2026年Q1にウィートンが支払った金の購入価格は1オンス当たり約570ドルで、平均販売価格は4849ドルだった。これにより、1オンス当たり4200ドル以上のマージンとなる。銀の価格動向はさらに大きく、四半期平均は1オンス当たり84.52ドルで、前年と比べて161%上昇した。

同社は好調だった2025年を経て今期を迎えた。通年の売上高は80%増の23億ドル(約3660億円)に急伸し、粗利益は108%増の16億7000万ドル(約2660億円)に拡大した。生産量は金換算で69万オンスに達し、業務予想を上回った。

そして、最大の出来事が訪れた。2026年4月1日、ウィートンはペルーのアンタミナ鉱山に関連して、BHPとの43億ドル(約6850億円)規模の銀ストリーミング契約を最終締結した。この取り決めにより、ウィートンが保有するアンタミナの銀生産分に対する権益は、鉱山の寿命全体を通じて67.5%に引き上げられる。これは、これまでに実行された貴金属ストリーミング取引として最大規模である。

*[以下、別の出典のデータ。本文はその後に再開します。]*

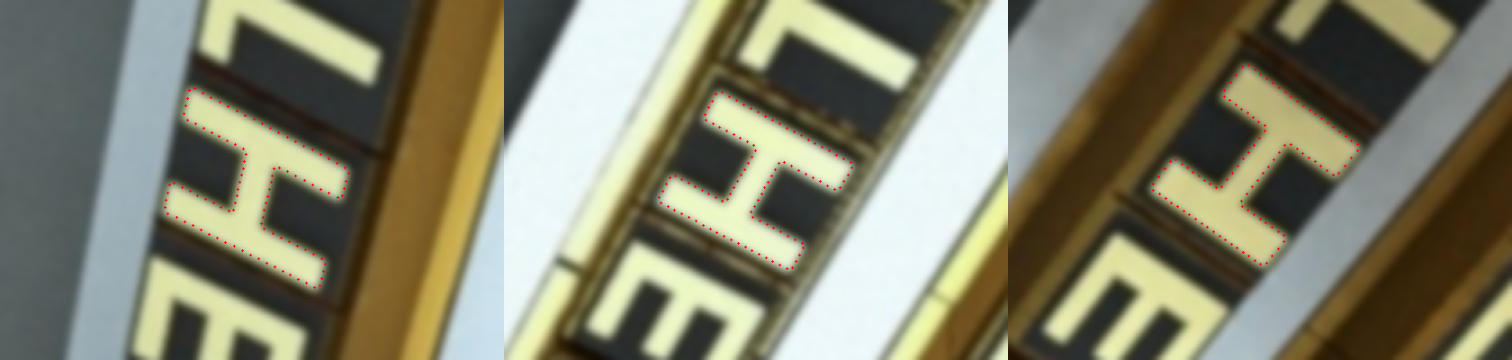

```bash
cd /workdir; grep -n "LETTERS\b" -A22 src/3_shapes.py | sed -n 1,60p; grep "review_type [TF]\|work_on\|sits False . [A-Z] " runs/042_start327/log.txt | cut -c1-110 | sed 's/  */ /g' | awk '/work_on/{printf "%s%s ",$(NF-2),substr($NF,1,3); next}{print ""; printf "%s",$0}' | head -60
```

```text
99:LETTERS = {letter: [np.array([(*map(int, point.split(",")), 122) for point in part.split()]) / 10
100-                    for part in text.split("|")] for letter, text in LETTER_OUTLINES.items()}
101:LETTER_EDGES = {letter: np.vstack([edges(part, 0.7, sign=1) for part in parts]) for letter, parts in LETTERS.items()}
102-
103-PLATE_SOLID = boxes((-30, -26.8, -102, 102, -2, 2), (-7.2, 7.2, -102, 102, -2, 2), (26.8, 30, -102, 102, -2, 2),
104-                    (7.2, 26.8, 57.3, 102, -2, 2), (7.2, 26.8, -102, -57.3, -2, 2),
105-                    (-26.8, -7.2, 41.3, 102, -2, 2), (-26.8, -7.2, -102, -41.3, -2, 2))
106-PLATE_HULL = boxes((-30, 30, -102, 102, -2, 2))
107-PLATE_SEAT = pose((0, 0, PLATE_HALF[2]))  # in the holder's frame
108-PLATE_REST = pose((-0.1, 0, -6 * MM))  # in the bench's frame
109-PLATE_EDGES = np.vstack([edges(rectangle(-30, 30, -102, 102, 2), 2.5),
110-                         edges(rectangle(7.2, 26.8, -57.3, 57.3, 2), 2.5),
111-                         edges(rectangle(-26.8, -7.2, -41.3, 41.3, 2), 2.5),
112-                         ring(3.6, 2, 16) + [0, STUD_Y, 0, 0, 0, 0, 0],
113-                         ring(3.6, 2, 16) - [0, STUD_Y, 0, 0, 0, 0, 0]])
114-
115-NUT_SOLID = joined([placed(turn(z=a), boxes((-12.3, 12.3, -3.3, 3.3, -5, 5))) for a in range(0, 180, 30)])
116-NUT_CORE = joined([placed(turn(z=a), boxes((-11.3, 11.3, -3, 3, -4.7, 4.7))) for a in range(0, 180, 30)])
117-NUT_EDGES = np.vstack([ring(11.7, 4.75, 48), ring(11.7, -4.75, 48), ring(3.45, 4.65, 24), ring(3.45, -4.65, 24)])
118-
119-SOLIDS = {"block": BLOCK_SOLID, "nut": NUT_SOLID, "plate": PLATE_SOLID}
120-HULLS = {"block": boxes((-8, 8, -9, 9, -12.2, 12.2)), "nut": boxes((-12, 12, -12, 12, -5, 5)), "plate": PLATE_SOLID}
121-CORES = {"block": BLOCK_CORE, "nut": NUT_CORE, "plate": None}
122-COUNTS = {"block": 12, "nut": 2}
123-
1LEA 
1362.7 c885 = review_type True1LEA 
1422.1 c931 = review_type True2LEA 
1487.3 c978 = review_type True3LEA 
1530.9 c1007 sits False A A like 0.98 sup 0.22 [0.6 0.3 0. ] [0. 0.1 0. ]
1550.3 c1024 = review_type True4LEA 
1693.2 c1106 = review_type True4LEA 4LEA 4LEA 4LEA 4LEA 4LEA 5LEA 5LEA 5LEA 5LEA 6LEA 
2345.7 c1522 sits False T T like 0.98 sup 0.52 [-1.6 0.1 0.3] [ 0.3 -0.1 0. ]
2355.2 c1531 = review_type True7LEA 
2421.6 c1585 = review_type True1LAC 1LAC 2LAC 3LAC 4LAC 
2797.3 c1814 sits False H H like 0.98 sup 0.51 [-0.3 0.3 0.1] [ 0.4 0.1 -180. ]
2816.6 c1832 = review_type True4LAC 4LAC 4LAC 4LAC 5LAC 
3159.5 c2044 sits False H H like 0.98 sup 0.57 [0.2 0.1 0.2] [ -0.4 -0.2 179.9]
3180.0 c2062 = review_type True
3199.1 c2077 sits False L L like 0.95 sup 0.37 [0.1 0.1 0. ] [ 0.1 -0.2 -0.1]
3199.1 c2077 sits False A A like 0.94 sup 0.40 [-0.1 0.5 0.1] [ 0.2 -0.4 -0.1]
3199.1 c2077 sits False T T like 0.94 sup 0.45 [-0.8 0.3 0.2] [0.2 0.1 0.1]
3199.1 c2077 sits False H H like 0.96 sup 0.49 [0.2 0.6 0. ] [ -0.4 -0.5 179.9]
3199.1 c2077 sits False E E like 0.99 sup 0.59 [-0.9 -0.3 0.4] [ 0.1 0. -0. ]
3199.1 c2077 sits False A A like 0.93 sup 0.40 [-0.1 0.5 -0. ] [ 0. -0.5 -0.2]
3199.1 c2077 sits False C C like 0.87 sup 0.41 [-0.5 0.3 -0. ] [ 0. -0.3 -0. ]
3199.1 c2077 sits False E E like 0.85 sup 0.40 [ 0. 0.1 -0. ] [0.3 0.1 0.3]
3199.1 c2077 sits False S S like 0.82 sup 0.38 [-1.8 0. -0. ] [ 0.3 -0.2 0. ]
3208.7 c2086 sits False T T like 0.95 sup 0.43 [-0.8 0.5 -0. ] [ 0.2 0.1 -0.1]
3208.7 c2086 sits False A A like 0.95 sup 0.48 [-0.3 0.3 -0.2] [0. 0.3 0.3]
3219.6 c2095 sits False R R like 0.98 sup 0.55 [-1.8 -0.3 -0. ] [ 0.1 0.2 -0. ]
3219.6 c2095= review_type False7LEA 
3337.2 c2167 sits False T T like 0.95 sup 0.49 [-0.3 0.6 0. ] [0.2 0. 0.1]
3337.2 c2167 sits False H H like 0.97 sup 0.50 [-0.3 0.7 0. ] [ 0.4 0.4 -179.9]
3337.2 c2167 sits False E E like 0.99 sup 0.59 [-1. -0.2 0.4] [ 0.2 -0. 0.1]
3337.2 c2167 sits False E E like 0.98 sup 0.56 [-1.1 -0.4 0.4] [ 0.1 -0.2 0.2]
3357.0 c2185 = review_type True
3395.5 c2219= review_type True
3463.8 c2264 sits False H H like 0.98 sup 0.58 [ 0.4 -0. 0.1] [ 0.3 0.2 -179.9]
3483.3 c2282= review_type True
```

経営陣は2026年の生産見通しを、金換算で86万〜94万オンスに据え置いた。さらに先を見据えると、ウィートンはブラックウォーター、グース、プラトリーフといったプロジェクトに支えられ、2030年から2035年にかけて年間の産出量が120万GEO(金換算オンス)を超えると見込んでいる。

いま注視すべき重要な要素は、金属価格、増産の進捗、そして43億ドルの取り決め後のキャッシュフローである。株価は以前の高値から落ち着いたが、長期的に金と銀に強気な投資家にとって、ウィートンは市場の成長トレンドを捉えるための、最も有望な選択肢の一つであり続ける。